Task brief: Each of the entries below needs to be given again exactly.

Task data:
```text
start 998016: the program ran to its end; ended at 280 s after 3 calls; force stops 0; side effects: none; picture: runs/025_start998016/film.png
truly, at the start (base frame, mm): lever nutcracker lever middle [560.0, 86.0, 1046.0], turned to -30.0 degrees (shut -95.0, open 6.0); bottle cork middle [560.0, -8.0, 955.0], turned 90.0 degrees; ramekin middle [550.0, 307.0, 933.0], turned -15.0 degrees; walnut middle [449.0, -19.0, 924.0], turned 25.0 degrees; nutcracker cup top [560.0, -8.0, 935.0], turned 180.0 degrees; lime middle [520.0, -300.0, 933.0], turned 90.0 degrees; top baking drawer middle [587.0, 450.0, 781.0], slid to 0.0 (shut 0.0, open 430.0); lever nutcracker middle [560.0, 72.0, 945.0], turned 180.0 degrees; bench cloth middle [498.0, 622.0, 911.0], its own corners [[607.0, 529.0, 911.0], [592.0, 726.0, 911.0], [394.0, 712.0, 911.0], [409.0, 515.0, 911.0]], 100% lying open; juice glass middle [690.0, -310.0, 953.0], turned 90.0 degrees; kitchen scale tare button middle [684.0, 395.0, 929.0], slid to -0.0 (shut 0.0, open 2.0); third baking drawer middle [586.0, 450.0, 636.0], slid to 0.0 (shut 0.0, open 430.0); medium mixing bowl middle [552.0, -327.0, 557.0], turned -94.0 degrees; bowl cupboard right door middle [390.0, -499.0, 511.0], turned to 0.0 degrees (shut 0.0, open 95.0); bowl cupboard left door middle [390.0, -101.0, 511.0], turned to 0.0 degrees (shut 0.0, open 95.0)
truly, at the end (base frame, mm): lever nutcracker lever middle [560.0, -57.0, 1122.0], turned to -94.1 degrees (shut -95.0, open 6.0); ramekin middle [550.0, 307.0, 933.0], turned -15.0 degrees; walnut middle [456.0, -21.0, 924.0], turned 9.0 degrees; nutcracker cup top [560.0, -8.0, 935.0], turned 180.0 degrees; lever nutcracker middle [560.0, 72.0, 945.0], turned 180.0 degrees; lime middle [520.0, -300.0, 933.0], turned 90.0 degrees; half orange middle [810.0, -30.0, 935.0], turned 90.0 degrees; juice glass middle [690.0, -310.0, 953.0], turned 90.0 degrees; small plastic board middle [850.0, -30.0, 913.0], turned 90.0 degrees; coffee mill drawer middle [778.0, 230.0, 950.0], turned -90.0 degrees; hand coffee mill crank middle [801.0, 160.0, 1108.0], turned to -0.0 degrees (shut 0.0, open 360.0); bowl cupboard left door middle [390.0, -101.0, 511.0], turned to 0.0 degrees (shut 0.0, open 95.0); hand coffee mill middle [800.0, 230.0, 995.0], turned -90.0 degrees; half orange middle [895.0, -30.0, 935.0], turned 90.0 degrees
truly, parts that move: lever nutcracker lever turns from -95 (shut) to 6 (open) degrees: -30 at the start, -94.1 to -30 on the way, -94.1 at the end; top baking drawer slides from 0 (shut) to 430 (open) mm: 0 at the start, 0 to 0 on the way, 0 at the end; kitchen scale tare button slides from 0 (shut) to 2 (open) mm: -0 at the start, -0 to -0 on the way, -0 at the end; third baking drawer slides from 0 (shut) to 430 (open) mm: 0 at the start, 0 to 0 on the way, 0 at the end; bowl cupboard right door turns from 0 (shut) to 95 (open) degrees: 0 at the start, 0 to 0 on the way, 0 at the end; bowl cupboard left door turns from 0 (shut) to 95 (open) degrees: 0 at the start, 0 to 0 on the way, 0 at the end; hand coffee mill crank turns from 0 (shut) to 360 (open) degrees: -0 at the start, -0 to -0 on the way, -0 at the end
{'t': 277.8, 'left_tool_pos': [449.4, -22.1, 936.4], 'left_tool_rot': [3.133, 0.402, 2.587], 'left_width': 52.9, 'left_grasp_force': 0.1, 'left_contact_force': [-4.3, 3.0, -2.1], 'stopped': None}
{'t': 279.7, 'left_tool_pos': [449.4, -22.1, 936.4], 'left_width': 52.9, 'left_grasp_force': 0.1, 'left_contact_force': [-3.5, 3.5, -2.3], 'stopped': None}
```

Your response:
```text
start 998016: the program ran to its end; ended at 280 s after 3 calls; force stops 0; side effects: none; picture: runs/025_start998016/film.png
truly, at the start (base frame, mm): lever nutcracker lever middle [560.0, 86.0, 1046.0], turned to -30.0 degrees (shut -95.0, open 6.0); bottle cork middle [560.0, -8.0, 955.0], turned 90.0 degrees; ramekin middle [550.0, 307.0, 933.0], turned -15.0 degrees; walnut middle [449.0, -19.0, 924.0], turned 25.0 degrees; nutcracker cup top [560.0, -8.0, 935.0], turned 180.0 degrees; lime middle [520.0, -300.0, 933.0], turned 90.0 degrees; top baking drawer middle [587.0, 450.0, 781.0], slid to 0.0 (shut 0.0, open 430.0); lever nutcracker middle [560.0, 72.0, 945.0], turned 180.0 degrees; bench cloth middle [498.0, 622.0, 911.0], its own corners [[607.0, 529.0, 911.0], [592.0, 726.0, 911.0], [394.0, 712.0, 911.0], [409.0, 515.0, 911.0]], 100% lying open; juice glass middle [690.0, -310.0, 953.0], turned 90.0 degrees; kitchen scale tare button middle [684.0, 395.0, 929.0], slid to -0.0 (shut 0.0, open 2.0); third baking drawer middle [586.0, 450.0, 636.0], slid to 0.0 (shut 0.0, open 430.0); medium mixing bowl middle [552.0, -327.0, 557.0], turned -94.0 degrees; bowl cupboard right door middle [390.0, -499.0, 511.0], turned to 0.0 degrees (shut 0.0, open 95.0); bowl cupboard left door middle [390.0, -101.0, 511.0], turned to 0.0 degrees (shut 0.0, open 95.0)
truly, at the end (base frame, mm): lever nutcracker lever middle [560.0, -57.0, 1122.0], turned to -94.1 degrees (shut -95.0, open 6.0); ramekin middle [550.0, 307.0, 933.0], turned -15.0 degrees; walnut middle [456.0, -21.0, 924.0], turned 9.0 degrees; nutcracker cup top [560.0, -8.0, 935.0], turned 180.0 degrees; lever nutcracker middle [560.0, 72.0, 945.0], turned 180.0 degrees; lime middle [520.0, -300.0, 933.0], turned 90.0 degrees; half orange middle [810.0, -30.0, 935.0], turned 90.0 degrees; juice glass middle [690.0, -310.0, 953.0], turned 90.0 degrees; small plastic board middle [850.0, -30.0, 913.0], turned 90.0 degrees; coffee mill drawer middle [778.0, 230.0, 950.0], turned -90.0 degrees; hand coffee mill crank middle [801.0, 160.0, 1108.0], turned to -0.0 degrees (shut 0.0, open 360.0); bowl cupboard left door middle [390.0, -101.0, 511.0], turned to 0.0 degrees (shut 0.0, open 95.0); hand coffee mill middle [800.0, 230.0, 995.0], turned -90.0 degrees; half orange middle [895.0, -30.0, 935.0], turned 90.0 degrees
truly, parts that move: lever nutcracker lever turns from -95 (shut) to 6 (open) degrees: -30 at the start, -94.1 to -30 on the way, -94.1 at the end; top baking drawer slides from 0 (shut) to 430 (open) mm: 0 at the start, 0 to 0 on the way, 0 at the end; kitchen scale tare button slides from 0 (shut) to 2 (open) mm: -0 at the start, -0 to -0 on the way, -0 at the end; third baking drawer slides from 0 (shut) to 430 (open) mm: 0 at the start, 0 to 0 on the way, 0 at the end; bowl cupboard right door turns from 0 (shut) to 95 (open) degrees: 0 at the start, 0 to 0 on the way, 0 at the end; bowl cupboard left door turns from 0 (shut) to 95 (open) degrees: 0 at the start, 0 to 0 on the way, 0 at the end; hand coffee mill crank turns from 0 (shut) to 360 (open) degrees: -0 at the start, -0 to -0 on the way, -0 at the end
{'t': 277.8, 'left_tool_pos': [449.4, -22.1, 936.4], 'left_tool_rot': [3.133, 0.402, 2.587], 'left_width': 52.9, 'left_grasp_force': 0.1, 'left_contact_force': [-4.3, 3.0, -2.1], 'stopped': None}
{'t': 279.7, 'left_tool_pos': [449.4, -22.1, 936.4], 'left_width': 52.9, 'left_grasp_force': 0.1, 'left_contact_force': [-3.5, 3.5, -2.3], 'stopped': None}
```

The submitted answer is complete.